Geliebter Schnarcher. Daniel WilkЧитать онлайн книгу.
Der Ärger darf sein
Ein erster Ansatz zur Veränderung ist es, sich selbst zu erlauben, sich ärgern zu dürfen. Dadurch fällt es leichter – oder wird überhaupt erst möglich –, nach Ursprung und Sinn des Ärgers zu suchen.
Das fällt zunächst oft schwer, aber es lohnt sich unbedingt. Schließlich ist Ärger nicht nur psychisch belastend, sondern auch körperlich unangenehm. Deshalb möchte man ihn selbst und auch seine Ursache loswerden.
Aber die Anregung, sich zu erlauben, sich zu ärgern und sogar den Ärger sich ausbreiten zu lassen – ihn dabei mit seinen Auswirkungen anzuschauen, ihm eine Gestalt und/oder eine Stimme zu geben –, kann leicht als Spott aufgefasst werden. Dadurch würde der Ärger eher noch verstärkt werden. Die Anregungen des anderen Umgangs würden nicht ernst genommen (ausführliche Erläuterung mit Beispielen s. Kapitel 2).

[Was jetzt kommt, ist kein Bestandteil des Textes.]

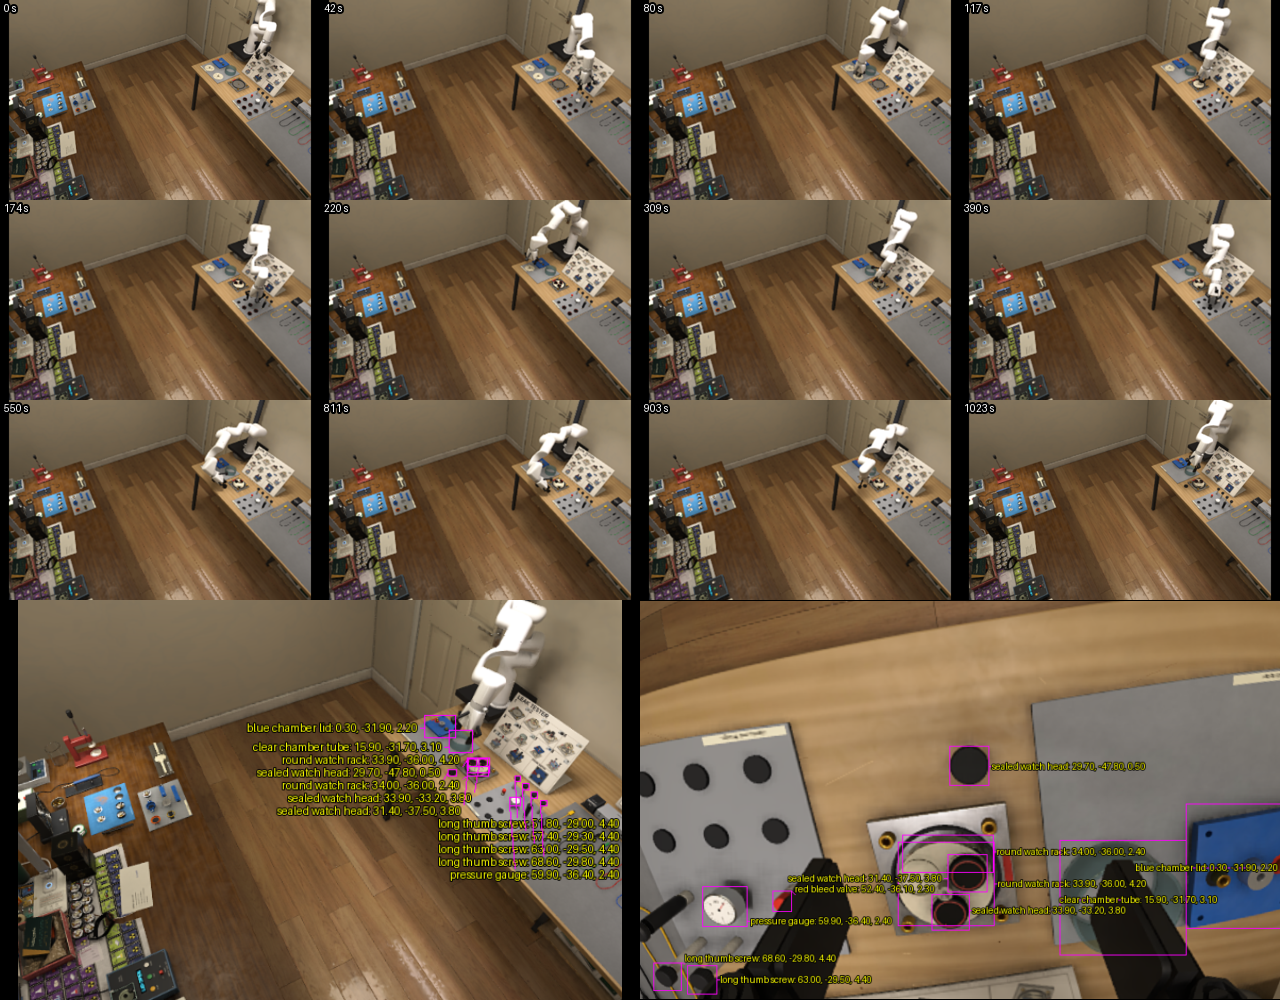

Es ist aber kein Spott, sondern ein Angebot, sich dem Problem von einer anderen Seite zu nähern. Da Ärger bekanntermaßen den Blick verschleiert und das Denken wesentlich einengt, sollte als Erstes diese die Kreativität einschränkende Wirkung aufgelöst werden. Das gelingt recht einfach mit der Akzeptanz des eigenen Ärgers. Kann er als einem Sinn dienend angesehen werden, fällt es leichter, sich ihm zuzuwenden und ihn nach eben diesem Sinn zu fragen. Die akzeptierende Zuwendung zum Ärger bedeutet auch die Suche nach seiner Verbindung mit dem Auslöser – da beide eng miteinander verknüpft sind.
Wird man bei dieser Suche fündig, lassen sich Lösungsansätze für das zugrundeliegende Problem entwickeln, das den Ärger auslöst. Die notwendigen Aktivitäten, um den bekannten Lösungsweg auch zu beschreiten, werden durch die Erlaubnis, sich zu ärgern, nicht mehr verhindert oder gehemmt.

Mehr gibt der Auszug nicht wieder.